Tous deux n’excluent pas de créer une communauté urbaine
à laquelle la Communauté de communes du nord du bassin de
Thau serait associée. Et les « Promis » sont
pressés…
Il serait souhaitable que le projet
aboutisse avant les joutes électorales, législatives et
municipales, de 2007 et 2008.
Cet accord mettrait à mal l’esprit de résistance qui
a animé quelques communes proches de Montpellier comme Mauguio
et qui ont quitté la communauté d’agglomération
de Montpellier.
Si l’opération en vue aboutissait,
l’agglomération de Sète, la Communauté de communes
du nord du bassin de Thau et l’agglomération de Montpellier
attendraient une population d’ensemble de plus de 490 000 habitants,
et le seuil des 500 000 serait vite dépassé, générant
un « bonus » de 15 millions d’euros.

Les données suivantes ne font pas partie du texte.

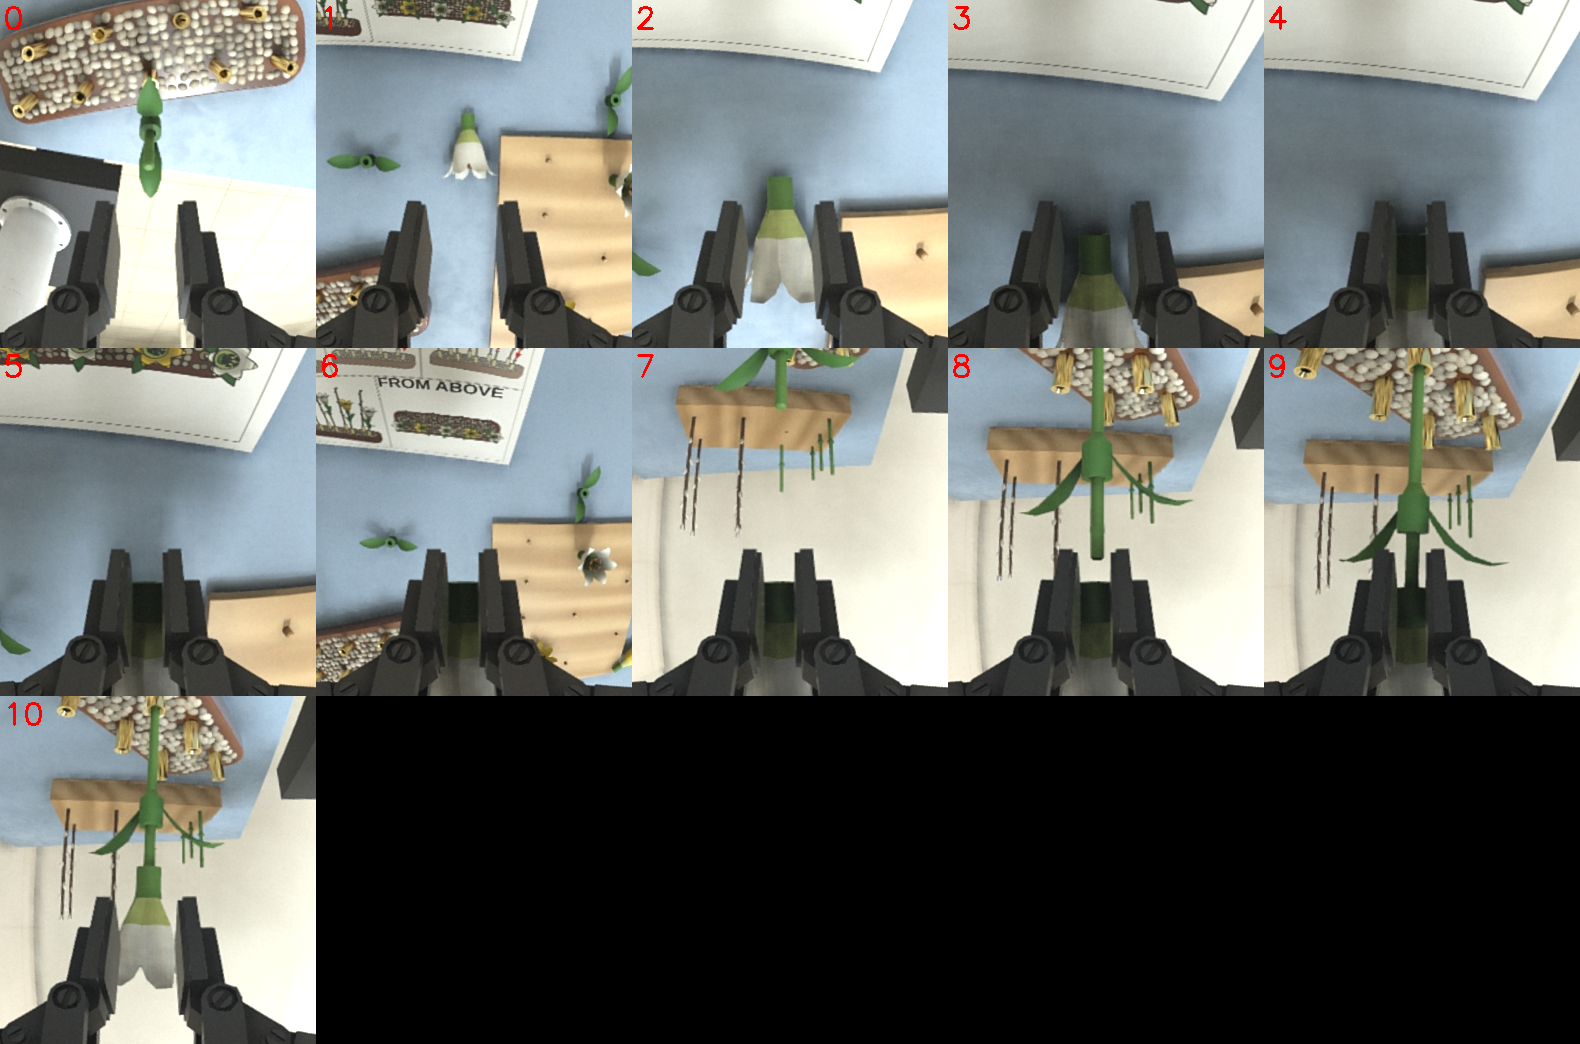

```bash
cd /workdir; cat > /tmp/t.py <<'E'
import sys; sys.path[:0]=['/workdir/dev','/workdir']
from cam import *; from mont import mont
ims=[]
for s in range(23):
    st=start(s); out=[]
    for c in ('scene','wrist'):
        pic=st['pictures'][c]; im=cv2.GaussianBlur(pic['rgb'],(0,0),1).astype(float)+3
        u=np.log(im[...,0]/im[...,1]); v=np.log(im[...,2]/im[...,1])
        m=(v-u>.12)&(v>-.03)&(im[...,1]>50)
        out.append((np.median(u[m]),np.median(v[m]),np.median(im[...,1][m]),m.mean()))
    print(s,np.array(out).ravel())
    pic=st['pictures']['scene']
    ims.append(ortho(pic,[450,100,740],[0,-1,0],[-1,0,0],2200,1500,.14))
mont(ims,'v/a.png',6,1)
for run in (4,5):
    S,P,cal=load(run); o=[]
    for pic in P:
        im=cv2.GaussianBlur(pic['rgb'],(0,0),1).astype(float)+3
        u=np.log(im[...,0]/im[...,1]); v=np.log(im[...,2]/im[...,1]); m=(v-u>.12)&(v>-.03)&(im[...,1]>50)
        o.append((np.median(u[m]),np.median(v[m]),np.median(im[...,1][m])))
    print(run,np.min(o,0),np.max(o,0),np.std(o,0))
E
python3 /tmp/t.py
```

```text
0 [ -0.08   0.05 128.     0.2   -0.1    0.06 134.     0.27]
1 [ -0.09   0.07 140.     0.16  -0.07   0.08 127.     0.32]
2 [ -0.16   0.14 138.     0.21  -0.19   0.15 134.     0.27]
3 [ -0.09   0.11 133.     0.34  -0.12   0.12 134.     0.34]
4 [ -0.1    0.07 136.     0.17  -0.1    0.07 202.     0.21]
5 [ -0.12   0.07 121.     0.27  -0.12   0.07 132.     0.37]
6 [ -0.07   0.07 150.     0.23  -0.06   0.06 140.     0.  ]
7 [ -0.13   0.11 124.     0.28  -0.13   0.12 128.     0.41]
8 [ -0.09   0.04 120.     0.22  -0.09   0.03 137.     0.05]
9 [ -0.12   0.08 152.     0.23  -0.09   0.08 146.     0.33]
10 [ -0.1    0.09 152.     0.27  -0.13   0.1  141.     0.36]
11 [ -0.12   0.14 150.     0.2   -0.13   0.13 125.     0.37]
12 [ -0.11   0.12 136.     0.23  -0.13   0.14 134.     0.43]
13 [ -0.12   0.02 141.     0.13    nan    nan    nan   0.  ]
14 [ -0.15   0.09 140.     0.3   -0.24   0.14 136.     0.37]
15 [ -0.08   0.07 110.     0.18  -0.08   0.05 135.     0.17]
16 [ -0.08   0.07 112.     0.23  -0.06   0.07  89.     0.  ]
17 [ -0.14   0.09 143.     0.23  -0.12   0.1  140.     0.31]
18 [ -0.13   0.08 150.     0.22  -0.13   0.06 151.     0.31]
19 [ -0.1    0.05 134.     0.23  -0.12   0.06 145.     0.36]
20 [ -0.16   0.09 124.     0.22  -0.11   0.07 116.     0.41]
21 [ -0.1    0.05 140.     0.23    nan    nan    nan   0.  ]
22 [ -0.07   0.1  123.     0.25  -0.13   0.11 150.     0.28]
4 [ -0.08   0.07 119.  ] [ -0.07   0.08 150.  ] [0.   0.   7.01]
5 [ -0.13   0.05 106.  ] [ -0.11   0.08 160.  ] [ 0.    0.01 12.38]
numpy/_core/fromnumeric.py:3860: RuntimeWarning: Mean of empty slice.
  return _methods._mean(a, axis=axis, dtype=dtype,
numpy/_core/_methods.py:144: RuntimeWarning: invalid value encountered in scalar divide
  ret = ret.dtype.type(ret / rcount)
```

Georges
Frêche, malgré une convalescence difficile est sur tous les
fronts. Il rêve son « duché » comme
une puissance incontournable entre Toulouse et Marseille. En filigrane
se projette l’Arc languedocien qui réunirait Sète,
Montpellier, Lunel, Nîmes et Alès, et ce, avec la bénédiction
de la Datar qui souhaite faire émerger des métropoles de
dimension européenne…
S’il est louable d’extraire
nos provinces du carcan jacobin, il est primordial de ne pas les livrer
à la férocité et aux appétits de nouveaux
féodaux dont Georges Frêche est en passe de devenir l’archétype,
non sans talent…
Pendant que les politiciens se livrent
dans la capitale à une lutte sans merci, la France se déconstruit
et se recompose, sans véritable vision d’ensemble. Et pour
cause… Dans l’esprit de la majorité de ces politiciens,
la France n’existe plus.
Portemont, le 12 juillet 2005.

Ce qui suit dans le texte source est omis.